Dy, a professor of computer science and electrical and computer engineering at Northeastern, discussed how advances in artificial intelligence can be employed against climate change, for instance by “forecasting extreme events,” she said, or helping to design new, more sustainable materials.

But because AI relies on large amounts of data to make its determinations, “Another challenge to models is: How do we make predictions at the local scale?”

“We have powerful algorithms. Climate change is here. What can we do as an AI community?” she asked.

Soft solutions to hard problems

Later in the morning, assistant professor of civil and environmental engineering Julia Hopkins began her presentation with an entreaty: “Let’s talk about how to keep cities from flooding.” 

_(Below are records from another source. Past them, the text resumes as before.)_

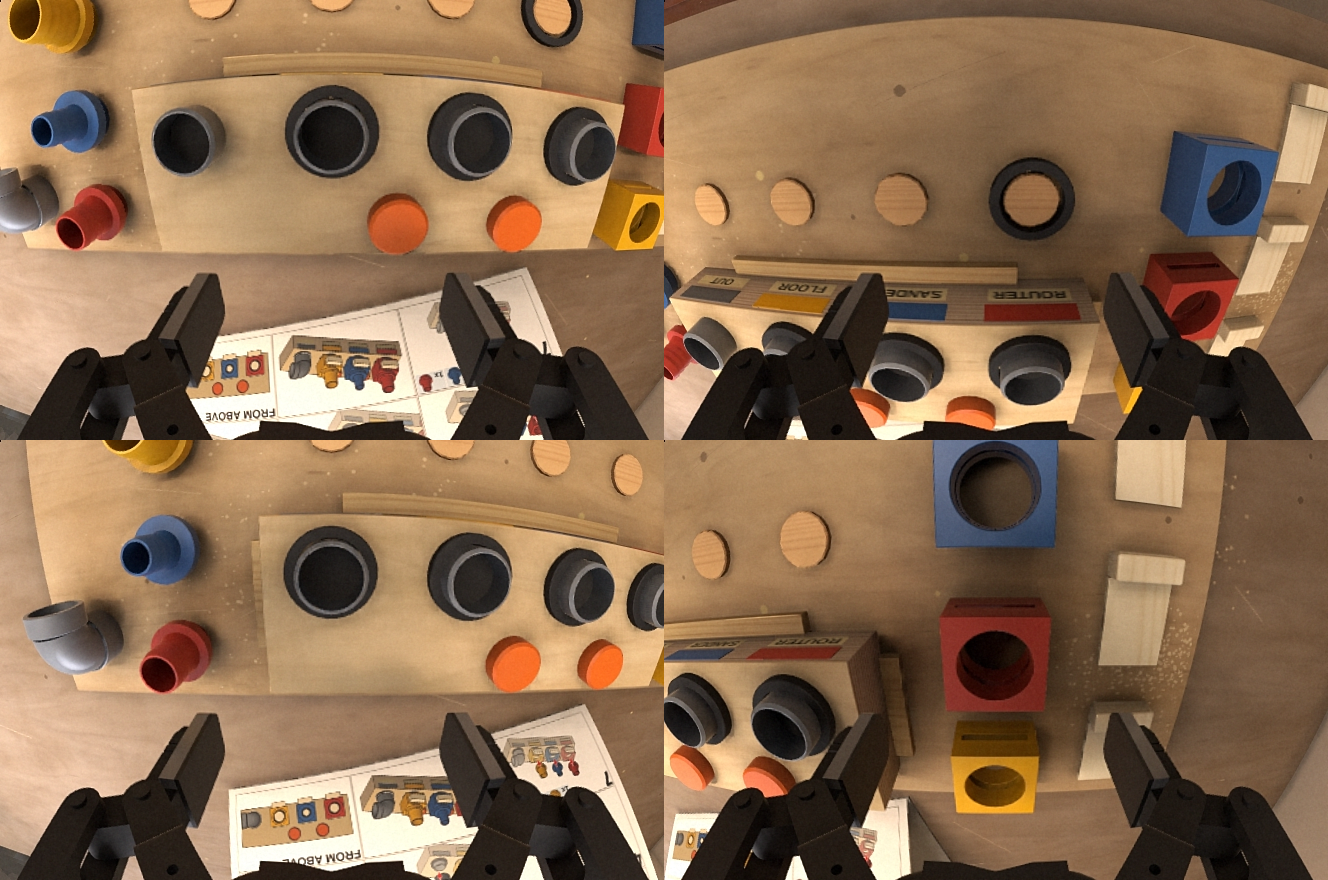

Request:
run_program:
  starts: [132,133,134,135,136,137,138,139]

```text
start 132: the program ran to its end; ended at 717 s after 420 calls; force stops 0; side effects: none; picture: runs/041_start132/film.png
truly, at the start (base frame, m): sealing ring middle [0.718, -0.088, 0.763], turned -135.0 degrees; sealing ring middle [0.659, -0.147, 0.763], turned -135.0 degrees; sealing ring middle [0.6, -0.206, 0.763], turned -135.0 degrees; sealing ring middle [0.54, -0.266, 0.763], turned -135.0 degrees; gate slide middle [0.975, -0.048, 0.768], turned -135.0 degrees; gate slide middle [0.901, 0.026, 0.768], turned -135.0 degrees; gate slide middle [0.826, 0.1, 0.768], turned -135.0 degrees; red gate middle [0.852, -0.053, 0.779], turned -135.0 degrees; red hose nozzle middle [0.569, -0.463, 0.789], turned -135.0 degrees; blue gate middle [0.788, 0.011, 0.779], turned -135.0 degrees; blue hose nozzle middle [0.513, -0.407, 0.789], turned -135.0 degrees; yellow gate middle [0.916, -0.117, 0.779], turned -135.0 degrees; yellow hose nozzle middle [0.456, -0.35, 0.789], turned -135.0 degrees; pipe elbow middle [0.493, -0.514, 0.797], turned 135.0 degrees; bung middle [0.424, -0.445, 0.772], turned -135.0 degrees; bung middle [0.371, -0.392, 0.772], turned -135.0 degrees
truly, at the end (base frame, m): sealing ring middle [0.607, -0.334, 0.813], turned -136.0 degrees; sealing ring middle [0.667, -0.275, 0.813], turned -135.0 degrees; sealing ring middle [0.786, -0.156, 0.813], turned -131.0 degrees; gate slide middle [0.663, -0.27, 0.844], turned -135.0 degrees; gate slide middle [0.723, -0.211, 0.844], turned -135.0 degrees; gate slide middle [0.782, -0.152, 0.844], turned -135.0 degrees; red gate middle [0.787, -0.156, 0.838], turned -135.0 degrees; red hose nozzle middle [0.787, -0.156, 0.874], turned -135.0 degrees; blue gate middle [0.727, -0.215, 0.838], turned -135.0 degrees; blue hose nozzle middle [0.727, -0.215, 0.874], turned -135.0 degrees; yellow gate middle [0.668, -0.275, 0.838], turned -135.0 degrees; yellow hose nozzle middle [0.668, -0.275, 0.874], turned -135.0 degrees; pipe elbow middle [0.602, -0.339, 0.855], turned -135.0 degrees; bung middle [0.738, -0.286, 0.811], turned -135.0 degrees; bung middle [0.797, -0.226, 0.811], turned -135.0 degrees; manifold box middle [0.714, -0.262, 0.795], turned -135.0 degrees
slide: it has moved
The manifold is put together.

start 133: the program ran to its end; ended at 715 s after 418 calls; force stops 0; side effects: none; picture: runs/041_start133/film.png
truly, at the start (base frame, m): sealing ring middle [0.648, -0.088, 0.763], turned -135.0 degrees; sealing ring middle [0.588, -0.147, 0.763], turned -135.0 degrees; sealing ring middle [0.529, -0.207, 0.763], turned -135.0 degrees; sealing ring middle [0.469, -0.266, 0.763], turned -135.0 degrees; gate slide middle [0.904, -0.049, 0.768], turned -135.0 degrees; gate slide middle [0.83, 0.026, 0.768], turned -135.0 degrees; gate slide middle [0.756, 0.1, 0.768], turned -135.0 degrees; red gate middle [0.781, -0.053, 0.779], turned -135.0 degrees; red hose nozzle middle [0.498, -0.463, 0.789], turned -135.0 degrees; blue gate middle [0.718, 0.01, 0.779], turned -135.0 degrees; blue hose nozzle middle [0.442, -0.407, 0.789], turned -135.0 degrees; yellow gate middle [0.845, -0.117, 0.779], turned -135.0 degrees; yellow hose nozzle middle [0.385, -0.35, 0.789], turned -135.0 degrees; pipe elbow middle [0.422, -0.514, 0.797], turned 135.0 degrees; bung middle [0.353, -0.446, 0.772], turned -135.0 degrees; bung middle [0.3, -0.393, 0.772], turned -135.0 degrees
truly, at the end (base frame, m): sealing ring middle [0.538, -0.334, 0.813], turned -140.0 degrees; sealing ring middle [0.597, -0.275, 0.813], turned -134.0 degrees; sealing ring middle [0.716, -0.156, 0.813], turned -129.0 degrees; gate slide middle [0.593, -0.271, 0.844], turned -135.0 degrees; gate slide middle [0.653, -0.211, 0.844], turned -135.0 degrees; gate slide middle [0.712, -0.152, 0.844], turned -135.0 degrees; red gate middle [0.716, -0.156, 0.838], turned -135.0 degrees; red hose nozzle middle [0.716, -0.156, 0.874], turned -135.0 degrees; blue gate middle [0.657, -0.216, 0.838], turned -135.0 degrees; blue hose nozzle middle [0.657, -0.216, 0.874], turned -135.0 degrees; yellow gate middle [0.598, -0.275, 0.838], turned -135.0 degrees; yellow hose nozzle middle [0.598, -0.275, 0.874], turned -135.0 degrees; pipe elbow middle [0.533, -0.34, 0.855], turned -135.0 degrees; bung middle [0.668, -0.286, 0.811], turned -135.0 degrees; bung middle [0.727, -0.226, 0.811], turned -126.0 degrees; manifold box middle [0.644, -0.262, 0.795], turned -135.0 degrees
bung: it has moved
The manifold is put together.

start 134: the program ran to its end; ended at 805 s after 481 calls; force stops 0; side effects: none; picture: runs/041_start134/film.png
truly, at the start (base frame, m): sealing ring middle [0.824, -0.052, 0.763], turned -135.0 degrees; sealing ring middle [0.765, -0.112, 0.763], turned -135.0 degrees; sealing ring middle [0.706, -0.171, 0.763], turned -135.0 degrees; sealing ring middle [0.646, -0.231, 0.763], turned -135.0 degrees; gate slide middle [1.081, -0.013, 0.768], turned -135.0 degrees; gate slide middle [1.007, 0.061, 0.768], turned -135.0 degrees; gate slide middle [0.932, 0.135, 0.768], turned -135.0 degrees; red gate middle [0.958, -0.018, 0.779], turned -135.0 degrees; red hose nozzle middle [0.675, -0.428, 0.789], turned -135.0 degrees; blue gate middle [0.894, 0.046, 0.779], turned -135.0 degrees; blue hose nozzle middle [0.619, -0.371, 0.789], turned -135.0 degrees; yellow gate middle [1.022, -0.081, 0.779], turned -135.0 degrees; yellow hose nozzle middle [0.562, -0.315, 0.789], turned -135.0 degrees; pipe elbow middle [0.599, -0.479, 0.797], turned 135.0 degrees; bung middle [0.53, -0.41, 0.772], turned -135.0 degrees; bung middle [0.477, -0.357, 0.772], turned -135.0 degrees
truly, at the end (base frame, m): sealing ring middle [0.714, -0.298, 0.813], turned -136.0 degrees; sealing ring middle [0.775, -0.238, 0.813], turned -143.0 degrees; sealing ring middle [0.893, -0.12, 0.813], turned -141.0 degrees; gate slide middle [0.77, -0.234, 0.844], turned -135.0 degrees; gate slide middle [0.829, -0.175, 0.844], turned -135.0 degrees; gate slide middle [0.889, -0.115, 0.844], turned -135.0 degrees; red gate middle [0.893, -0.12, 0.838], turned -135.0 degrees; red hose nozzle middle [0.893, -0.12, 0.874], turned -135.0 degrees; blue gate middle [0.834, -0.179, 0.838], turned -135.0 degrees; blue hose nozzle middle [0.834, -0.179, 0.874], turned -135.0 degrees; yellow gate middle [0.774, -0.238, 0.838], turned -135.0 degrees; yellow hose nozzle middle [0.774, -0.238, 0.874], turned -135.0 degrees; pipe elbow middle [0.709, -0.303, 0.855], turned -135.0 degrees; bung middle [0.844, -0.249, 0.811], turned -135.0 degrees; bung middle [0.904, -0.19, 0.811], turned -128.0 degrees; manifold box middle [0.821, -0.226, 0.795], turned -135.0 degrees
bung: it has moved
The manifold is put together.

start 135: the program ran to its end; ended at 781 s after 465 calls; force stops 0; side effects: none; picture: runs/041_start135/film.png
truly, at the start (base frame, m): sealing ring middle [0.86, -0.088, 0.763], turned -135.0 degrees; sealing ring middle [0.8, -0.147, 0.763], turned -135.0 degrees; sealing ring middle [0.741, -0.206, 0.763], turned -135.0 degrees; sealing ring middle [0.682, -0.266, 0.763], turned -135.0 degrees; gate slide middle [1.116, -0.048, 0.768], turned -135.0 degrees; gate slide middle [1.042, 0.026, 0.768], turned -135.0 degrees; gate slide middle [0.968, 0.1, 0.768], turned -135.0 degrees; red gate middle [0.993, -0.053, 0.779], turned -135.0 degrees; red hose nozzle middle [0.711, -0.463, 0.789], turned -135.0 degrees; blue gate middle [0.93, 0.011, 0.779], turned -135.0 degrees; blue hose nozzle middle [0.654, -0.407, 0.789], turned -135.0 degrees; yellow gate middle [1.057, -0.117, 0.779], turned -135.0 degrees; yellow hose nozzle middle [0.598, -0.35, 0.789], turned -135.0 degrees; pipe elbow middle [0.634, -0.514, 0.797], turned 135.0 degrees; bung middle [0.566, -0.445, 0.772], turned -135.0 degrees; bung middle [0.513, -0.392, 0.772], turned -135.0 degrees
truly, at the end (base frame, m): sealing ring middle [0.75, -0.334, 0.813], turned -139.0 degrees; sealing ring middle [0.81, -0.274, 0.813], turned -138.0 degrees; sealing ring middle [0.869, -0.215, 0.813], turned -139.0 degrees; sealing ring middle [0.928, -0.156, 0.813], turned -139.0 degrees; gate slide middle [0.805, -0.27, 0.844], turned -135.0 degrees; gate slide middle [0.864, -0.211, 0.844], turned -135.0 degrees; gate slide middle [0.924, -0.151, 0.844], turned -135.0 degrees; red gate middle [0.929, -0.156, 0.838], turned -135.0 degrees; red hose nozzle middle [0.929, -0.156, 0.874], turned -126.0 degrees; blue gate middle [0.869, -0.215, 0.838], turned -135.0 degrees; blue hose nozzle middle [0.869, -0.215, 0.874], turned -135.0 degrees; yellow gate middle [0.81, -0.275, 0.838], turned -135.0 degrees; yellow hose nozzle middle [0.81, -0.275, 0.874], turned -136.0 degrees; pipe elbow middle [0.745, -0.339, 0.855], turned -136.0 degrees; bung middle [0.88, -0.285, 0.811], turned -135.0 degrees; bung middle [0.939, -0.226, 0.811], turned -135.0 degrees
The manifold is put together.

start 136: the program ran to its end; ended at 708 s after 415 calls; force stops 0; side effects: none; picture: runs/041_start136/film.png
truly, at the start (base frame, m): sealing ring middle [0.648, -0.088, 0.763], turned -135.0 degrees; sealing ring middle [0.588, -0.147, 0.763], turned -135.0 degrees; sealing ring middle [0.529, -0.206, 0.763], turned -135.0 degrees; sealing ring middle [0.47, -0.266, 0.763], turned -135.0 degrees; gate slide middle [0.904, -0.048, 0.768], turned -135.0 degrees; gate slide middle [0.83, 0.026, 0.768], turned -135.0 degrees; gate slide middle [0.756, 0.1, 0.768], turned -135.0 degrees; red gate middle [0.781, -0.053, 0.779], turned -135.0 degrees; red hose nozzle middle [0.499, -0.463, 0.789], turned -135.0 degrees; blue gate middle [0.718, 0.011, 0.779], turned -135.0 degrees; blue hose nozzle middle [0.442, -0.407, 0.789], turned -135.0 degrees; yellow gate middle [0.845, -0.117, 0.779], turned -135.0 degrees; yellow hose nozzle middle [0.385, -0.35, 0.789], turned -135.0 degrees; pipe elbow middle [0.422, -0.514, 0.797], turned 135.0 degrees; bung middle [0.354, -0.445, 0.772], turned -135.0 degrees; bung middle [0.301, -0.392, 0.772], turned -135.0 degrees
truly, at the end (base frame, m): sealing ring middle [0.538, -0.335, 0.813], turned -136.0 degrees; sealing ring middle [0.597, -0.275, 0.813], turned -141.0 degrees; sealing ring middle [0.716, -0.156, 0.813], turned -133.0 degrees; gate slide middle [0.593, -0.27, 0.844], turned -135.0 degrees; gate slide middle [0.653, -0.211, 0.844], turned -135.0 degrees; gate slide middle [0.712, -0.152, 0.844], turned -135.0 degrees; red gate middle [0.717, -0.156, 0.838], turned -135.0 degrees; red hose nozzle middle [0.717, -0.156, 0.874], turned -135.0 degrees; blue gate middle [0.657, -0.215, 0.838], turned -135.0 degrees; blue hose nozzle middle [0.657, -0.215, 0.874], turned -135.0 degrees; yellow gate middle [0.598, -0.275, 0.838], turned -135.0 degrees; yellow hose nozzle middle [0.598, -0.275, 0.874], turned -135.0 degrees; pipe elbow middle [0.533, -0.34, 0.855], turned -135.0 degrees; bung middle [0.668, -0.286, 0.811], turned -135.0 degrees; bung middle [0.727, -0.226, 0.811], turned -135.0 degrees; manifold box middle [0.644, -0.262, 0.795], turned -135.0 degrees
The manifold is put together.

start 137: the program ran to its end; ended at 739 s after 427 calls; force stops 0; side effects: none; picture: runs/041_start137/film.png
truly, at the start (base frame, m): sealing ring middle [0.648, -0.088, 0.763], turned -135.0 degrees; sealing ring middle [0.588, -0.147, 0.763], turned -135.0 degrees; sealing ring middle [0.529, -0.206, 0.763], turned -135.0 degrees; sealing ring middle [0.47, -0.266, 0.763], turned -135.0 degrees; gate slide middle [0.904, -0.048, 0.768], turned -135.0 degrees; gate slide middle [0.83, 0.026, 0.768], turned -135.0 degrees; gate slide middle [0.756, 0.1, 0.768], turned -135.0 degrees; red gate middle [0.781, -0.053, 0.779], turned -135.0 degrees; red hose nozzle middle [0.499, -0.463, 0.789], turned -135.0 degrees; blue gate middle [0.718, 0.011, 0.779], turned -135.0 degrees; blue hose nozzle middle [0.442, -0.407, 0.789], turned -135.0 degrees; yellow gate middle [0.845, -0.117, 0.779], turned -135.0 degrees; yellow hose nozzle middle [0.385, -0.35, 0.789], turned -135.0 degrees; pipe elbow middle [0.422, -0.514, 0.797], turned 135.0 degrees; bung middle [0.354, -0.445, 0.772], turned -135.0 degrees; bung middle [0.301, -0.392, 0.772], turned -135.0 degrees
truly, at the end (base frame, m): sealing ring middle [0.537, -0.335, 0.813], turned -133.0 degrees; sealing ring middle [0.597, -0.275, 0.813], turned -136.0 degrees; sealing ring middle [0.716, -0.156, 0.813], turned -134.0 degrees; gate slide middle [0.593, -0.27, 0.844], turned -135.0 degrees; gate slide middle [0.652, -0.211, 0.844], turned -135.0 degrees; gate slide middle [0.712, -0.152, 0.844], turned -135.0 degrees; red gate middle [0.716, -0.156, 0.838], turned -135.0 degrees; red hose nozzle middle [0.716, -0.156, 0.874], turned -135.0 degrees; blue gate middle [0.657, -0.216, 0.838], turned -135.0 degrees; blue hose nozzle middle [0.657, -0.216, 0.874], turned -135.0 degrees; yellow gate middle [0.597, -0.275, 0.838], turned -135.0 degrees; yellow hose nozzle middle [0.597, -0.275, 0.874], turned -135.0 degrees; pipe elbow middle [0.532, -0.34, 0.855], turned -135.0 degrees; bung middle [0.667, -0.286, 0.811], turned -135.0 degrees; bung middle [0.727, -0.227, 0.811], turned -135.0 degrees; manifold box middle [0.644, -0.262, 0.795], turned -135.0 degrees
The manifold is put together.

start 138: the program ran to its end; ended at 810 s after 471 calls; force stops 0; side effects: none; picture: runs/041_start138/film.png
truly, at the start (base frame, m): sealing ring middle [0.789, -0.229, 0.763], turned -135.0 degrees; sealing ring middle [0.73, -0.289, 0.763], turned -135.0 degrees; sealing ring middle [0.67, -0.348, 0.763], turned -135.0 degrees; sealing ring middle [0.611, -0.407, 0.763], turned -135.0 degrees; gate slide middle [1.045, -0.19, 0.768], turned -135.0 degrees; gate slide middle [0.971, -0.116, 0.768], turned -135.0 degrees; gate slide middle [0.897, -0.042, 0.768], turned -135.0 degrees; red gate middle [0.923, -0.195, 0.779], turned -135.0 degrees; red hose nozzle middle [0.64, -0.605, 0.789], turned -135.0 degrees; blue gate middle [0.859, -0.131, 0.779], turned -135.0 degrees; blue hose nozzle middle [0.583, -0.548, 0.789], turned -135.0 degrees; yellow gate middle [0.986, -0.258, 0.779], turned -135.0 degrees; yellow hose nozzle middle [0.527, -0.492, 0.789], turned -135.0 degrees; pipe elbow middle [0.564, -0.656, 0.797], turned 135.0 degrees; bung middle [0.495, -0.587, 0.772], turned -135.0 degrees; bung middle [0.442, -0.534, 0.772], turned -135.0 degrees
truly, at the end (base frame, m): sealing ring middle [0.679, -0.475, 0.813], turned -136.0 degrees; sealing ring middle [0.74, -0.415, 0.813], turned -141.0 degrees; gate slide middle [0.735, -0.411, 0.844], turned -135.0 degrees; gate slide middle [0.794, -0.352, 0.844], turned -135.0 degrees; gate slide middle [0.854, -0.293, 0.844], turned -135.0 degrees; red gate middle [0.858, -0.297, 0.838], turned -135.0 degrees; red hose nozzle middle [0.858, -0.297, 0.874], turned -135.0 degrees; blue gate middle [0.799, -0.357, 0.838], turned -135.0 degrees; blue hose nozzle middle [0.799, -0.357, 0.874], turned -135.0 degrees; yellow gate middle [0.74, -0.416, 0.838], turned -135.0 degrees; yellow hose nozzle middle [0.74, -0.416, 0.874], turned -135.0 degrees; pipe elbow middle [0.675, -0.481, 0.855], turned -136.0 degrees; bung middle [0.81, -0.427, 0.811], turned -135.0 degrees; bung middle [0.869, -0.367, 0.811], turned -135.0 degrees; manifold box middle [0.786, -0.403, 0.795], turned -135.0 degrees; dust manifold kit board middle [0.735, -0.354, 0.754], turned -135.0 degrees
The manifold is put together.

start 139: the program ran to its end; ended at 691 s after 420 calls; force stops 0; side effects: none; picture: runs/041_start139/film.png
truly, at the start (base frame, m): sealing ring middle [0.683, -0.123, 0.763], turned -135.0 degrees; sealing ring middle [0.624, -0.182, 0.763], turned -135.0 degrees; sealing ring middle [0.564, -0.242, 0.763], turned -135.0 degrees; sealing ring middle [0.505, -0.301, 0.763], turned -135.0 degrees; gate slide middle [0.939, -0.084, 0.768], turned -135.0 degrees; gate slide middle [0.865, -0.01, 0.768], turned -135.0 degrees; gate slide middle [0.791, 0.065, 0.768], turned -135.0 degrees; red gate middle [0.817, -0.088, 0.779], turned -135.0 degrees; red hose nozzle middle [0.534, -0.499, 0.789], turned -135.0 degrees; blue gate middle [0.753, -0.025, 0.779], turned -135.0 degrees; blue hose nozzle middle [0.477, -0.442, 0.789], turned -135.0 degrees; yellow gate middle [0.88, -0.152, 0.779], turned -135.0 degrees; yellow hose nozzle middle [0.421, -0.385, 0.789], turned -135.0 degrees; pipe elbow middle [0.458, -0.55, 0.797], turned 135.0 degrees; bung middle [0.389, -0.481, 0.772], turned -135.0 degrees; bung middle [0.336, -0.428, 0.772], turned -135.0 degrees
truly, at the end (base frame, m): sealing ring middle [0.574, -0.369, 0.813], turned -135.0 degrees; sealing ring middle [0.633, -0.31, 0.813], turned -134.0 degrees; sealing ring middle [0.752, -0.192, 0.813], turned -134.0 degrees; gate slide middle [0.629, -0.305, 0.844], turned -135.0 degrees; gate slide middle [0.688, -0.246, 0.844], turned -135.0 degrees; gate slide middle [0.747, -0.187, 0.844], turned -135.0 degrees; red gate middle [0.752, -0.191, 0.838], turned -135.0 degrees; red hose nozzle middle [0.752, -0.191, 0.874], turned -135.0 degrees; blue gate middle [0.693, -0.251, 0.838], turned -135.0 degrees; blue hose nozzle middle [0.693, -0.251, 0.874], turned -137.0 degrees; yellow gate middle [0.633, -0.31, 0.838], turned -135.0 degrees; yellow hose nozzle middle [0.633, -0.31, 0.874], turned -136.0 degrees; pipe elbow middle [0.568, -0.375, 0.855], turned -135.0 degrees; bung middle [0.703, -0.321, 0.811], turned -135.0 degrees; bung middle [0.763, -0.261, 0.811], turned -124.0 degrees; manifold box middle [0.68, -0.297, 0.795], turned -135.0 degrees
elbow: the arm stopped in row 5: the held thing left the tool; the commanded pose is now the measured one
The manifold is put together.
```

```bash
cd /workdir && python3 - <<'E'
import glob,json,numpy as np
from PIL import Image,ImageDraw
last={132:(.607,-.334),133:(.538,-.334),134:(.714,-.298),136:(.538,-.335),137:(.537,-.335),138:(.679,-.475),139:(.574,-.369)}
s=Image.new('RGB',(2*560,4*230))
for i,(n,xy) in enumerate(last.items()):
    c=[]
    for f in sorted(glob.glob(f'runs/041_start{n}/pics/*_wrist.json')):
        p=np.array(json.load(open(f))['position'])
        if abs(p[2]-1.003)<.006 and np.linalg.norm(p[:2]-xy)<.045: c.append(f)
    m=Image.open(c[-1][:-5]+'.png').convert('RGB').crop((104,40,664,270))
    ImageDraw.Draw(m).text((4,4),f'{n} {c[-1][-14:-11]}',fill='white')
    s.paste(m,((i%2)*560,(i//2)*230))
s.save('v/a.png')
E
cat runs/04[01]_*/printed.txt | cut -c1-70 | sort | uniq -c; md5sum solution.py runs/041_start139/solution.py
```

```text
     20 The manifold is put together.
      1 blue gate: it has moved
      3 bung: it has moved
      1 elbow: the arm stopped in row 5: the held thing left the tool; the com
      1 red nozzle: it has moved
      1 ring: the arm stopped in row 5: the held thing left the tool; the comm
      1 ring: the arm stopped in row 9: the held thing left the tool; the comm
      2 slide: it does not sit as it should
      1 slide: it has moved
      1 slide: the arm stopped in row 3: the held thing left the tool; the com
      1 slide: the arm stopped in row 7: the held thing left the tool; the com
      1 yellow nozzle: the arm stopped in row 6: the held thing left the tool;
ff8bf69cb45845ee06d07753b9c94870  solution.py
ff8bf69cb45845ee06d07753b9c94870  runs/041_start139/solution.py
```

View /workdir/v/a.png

The lead designer behind the Emerald Tutu, a network of floating vegetation pads that can help displace floodwaters, Hopkins detailed how what’s needed, as sea levels rise and storms worsen, aren’t solely hard solutions — like levees and flood walls — but also “soft” solutions.

Hard solutions do work, Hopkins said. We know that sea walls will protect cities from storm surges, but only to a certain extent. “They can be designed to a specific amount of wave attack,” she said. Beyond that specification, walls fail, the ocean comes over the top.

Designing for this kind of uncertainty — how high will the worst storms become? — requires the flexibility of so-called soft solutions, like Hopkins’ Emerald Tutu, which employs a dispersed network of floating, lily-like pads covered in mats of plant material.

“The tutu is a way of restoring a marsh without actually restoring the marsh,” Hopkins has said previously. 

Hopkins and her team are currently working on ensuring that the floating platforms will remain effective in different seasons, as harsh winters force much of the vegetation into hibernation. 

However, “the last design parameter,” she says, “is open dialogue and constant communication with the communities that we think might benefit from this” intervention.

Throughout the conference, the stakes of the problems — sea level rise, warming temperatures, etc. — were acknowledged, but levied against these problems were the solutions the guests and attendees were themselves engaged in producing. 

Boston Mayor Michelle Wu opened the events on Wednesday by noting that “Boston has always been a city that bets big on the future of humanity.”

We are “in a place where, and at a moment when, you have the energy of the entire city behind you,” Wu told the attendees, who included academics, entrepreneurs and innovators. “Boston is the hub of the universe,” she said, “and we are working every day to become the hub of climate tech as well.”

“The science is incontrovertible,” Singh said during his panel. But, Das also said, “the future is not written in stone.” 

“What’s really nice about a conference like this,” Singh said in reference to the many industry partners in attendance, “is that we have people who are really interested in trying to solve problems.”

“You are here in the birthplace of democracy and the beginning of a different kind of revolution,” Wu noted. A revolution “that will chart the course of not just one nation, but the entire planet.”